Fiddles, Family,
& Favorite Hymns:
FiddleSticks
& Lisa Arrington present “Farewell to Nauvoo”
By Kent Olmstead
When the Davis
family band FiddleSticks knew their fiddler
(daughter Katie) would answer a mission call
to South Africa in the spring of 2006, they
expected there would be some unfinished business
to complete. What they didn’t know was that
they would end up completing two albums, including
their newest CD, Farewell
to Nauvoo.
I recently exchanged
emails with Mark Davis, a fellow member of LDSMusicians.com, the father of the Davis girls (Becca, Katie & Liz),
and the guitar and bodhram (Irish drum) player
for the Pearl Award winning FiddleSticks. We discussed the events leading to this collaboration album
with singer/songwriter Lisa Arrington as well
as the history of the Davis family band.

Kent: When
did you first learn about Katie’s decision to
serve a mission?
Mark: Katie decided to go on a
mission during her spring semester at USU in
Logan in 2005. At that time she and her
sister were planning a CD, and we figured she
would finish that up and we'd get it done before
she left. They did that recording, called Ampersand,
during the fall of 2005.
Kent: And
how did Ampersand lead to Farewell
to Nauvoo
Mark:
While we were at the studio working on mixes
in January (2006), we noticed that our sound
engineer, Steve Lerud, was making one-off CD
copies of a cassette tape by Lisa Arrington
that she had done several years ago called "Hidden
Treasures." We had bought a copy
when we were living in Maryland, and Lisa's
recording spent many hours in our home and car
tape players. After we moved to Utah in 1996,
we got to know Lisa and her family and enjoyed
hearing Lisa play and sing her tunes in person.
We often casually
said that we should collaborate on a recording
someday. Something about seeing her making
CD copies of a scratchy old tape finally got
us into gear. We loved hearing the tunes
again, and that was enough of a catalyst to
get us and Lisa working seriously towards this
recording. The only hitch was that by the time
we got the project in motion, Katie was just
a few weeks from leaving for her missionary
service in South Africa — so we got her into
the studio and put the fiddle (and viola) parts
down first. That was about the middle
of February, and she left for her mission to
South Africa on the 22nd of February.
Kent: So
Katie kind of went from the recording studio
to the MTC!
Mark: Exactly.
And that wasn't even her last recording before
leaving! About two days before she left
for the MTC, the BYU Motion Picture Studio called
and had her come and record the fiddle parts
for the new Legacy Theater film on Joseph Smith.
Anyway, over the
next several months we finished up the other
tracks, including Lisa on piano and voice for
most of the tunes. Only Katie's sister
Liz, the cellist, and I were left in town.
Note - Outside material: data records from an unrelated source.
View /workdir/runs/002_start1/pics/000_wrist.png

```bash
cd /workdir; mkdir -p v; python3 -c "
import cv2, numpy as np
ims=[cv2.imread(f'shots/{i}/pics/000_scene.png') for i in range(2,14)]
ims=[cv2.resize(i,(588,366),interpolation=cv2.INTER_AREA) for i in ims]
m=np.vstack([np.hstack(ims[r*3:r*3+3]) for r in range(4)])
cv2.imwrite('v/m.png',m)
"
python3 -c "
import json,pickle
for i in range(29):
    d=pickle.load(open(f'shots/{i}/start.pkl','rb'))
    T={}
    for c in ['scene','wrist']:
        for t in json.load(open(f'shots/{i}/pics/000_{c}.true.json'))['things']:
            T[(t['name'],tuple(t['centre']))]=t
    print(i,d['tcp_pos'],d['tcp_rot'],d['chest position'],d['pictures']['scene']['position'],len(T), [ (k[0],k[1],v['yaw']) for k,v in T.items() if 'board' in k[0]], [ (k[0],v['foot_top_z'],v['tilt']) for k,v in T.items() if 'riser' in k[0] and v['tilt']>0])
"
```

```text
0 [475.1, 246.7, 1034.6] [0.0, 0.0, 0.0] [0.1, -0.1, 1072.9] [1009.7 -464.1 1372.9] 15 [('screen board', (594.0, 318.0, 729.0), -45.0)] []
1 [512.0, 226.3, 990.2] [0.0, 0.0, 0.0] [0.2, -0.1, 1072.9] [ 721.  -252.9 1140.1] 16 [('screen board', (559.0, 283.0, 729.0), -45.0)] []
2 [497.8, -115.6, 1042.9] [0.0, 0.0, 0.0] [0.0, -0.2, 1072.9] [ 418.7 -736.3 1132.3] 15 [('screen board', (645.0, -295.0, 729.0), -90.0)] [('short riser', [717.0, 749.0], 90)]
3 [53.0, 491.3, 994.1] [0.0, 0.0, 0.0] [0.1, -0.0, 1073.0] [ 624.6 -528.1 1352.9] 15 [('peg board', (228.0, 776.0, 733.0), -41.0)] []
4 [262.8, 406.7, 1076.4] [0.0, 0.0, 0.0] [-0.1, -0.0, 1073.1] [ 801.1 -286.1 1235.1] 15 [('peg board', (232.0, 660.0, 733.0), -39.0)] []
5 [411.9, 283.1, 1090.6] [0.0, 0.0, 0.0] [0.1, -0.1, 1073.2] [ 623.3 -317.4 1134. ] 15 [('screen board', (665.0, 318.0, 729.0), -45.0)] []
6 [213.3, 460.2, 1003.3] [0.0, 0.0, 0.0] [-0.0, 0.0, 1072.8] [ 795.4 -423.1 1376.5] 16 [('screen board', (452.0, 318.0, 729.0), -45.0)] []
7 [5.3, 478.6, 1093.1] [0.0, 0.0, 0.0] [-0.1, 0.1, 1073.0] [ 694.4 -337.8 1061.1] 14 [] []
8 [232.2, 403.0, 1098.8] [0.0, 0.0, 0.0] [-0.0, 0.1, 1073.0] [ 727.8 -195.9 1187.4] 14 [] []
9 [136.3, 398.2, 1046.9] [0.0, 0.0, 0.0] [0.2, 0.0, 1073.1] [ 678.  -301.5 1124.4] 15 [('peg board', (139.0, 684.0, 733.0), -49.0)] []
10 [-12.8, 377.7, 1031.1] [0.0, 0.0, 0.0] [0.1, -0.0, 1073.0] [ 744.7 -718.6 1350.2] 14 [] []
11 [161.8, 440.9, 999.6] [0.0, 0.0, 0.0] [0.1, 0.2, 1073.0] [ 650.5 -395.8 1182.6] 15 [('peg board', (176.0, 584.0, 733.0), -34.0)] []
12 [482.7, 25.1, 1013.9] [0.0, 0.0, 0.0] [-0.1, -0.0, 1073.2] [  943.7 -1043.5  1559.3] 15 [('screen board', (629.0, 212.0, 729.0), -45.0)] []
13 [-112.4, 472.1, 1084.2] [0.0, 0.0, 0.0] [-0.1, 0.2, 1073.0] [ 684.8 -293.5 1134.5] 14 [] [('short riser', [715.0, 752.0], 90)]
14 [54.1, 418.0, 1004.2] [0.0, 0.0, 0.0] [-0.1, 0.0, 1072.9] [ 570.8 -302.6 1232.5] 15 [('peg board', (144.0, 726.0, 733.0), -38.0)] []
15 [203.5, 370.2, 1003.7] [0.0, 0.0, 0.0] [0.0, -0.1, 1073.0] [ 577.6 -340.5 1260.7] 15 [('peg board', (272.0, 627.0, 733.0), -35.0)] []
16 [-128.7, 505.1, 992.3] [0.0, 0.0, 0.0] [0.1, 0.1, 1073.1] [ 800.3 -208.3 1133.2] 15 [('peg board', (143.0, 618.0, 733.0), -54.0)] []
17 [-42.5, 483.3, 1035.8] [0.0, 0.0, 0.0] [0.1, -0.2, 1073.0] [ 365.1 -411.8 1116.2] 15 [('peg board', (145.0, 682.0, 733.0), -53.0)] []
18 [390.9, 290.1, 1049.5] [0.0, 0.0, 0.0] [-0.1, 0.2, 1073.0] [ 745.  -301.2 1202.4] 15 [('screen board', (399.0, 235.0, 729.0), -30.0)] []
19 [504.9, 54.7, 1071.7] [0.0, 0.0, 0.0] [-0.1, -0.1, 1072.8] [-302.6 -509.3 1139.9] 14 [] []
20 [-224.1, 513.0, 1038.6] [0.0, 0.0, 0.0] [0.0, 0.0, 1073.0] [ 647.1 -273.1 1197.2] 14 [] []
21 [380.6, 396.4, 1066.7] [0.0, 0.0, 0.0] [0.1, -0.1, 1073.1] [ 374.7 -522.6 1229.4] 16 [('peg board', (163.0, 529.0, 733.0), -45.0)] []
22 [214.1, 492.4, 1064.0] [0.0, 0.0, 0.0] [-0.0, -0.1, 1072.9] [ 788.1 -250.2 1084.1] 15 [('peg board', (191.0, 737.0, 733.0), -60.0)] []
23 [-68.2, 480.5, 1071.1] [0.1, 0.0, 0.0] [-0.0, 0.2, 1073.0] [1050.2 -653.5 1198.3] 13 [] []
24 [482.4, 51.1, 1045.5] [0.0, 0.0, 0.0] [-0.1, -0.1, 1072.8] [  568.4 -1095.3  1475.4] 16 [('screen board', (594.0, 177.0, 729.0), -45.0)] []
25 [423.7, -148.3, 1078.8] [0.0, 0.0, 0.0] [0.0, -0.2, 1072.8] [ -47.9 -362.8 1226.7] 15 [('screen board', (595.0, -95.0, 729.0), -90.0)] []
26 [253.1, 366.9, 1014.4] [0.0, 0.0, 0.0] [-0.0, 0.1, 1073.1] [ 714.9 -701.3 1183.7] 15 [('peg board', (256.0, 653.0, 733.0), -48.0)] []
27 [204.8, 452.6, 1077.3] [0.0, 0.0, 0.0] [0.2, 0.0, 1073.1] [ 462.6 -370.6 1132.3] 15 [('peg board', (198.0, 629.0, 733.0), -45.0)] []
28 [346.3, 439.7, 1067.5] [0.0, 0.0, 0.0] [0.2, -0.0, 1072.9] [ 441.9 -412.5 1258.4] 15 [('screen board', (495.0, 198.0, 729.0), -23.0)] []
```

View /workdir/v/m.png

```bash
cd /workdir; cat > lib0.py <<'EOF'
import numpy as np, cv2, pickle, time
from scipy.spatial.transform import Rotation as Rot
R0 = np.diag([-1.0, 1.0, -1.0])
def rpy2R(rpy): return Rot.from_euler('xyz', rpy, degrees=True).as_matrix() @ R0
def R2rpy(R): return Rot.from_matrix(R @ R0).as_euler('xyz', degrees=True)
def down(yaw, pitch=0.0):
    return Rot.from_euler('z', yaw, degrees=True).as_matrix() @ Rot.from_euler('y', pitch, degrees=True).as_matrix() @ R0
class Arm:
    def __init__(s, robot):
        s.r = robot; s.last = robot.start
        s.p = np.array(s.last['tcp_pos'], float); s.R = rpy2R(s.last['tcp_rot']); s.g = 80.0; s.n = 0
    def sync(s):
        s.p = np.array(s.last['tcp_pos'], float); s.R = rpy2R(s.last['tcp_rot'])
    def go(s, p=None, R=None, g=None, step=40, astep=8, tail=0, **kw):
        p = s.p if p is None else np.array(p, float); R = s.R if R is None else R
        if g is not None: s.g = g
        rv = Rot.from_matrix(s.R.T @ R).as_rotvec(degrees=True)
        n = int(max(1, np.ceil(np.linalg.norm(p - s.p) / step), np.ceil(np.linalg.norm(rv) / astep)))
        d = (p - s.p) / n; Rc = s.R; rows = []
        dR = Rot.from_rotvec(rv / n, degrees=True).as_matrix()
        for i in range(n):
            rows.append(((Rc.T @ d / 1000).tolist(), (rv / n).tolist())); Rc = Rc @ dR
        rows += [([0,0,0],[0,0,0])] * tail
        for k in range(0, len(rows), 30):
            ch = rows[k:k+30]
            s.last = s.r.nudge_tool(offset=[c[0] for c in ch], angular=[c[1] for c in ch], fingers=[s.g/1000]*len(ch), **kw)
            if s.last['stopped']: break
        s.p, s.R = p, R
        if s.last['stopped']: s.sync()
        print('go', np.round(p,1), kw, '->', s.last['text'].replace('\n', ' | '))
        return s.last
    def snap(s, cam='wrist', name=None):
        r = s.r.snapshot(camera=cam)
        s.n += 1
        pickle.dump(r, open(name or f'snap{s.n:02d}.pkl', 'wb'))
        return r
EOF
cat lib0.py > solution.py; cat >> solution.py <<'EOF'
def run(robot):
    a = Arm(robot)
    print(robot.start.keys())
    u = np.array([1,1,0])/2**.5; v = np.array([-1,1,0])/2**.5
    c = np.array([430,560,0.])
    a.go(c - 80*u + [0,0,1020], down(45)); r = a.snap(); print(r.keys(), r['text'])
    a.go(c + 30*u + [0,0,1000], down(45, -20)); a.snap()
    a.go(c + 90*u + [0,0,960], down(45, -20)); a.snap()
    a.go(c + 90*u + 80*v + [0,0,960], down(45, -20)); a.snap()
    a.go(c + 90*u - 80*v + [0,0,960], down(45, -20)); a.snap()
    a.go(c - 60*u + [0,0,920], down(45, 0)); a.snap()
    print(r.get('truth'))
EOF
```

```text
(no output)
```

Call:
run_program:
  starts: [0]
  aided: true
So we did our tracks and then got sister Becca,
who lives in Hawaii, to put down some flute
tracks at a studio there, and she transferred
her parts back to Utah via the Internet.
We also recruited Liz's boyfriend (soon to be
fiancé) Andrew Maxfield to play accordion as
well. We wrapped that all up in about
June. Then it took the rest of the summer
to get it mixed and produced, but while it was
a long time coming, we like the way it turned
out.
Kent:
Give us a brief description of the album.
Mark: Farewell to Nauvoo
includes nine of the twelve tunes Lisa arranged
for "Hidden Treasures," plus seven
more tunes. They are mostly old Mormon pioneer
tunes — some hymns and some songs about the
trail. There are also some Shaker songs from
the same period. The challenge was to stay
true to Lisa's arrangements, while still adding
enough of our own flavor to make it seem fresh
and give the album a FiddleSticks feel. We’re
already starting to get emails from people who
say, “I had Lisa’s old ‘Hidden Treasures’ tape
ten years ago, and I saw your new album in Deseret
Book, I’m so glad to hear that music again.”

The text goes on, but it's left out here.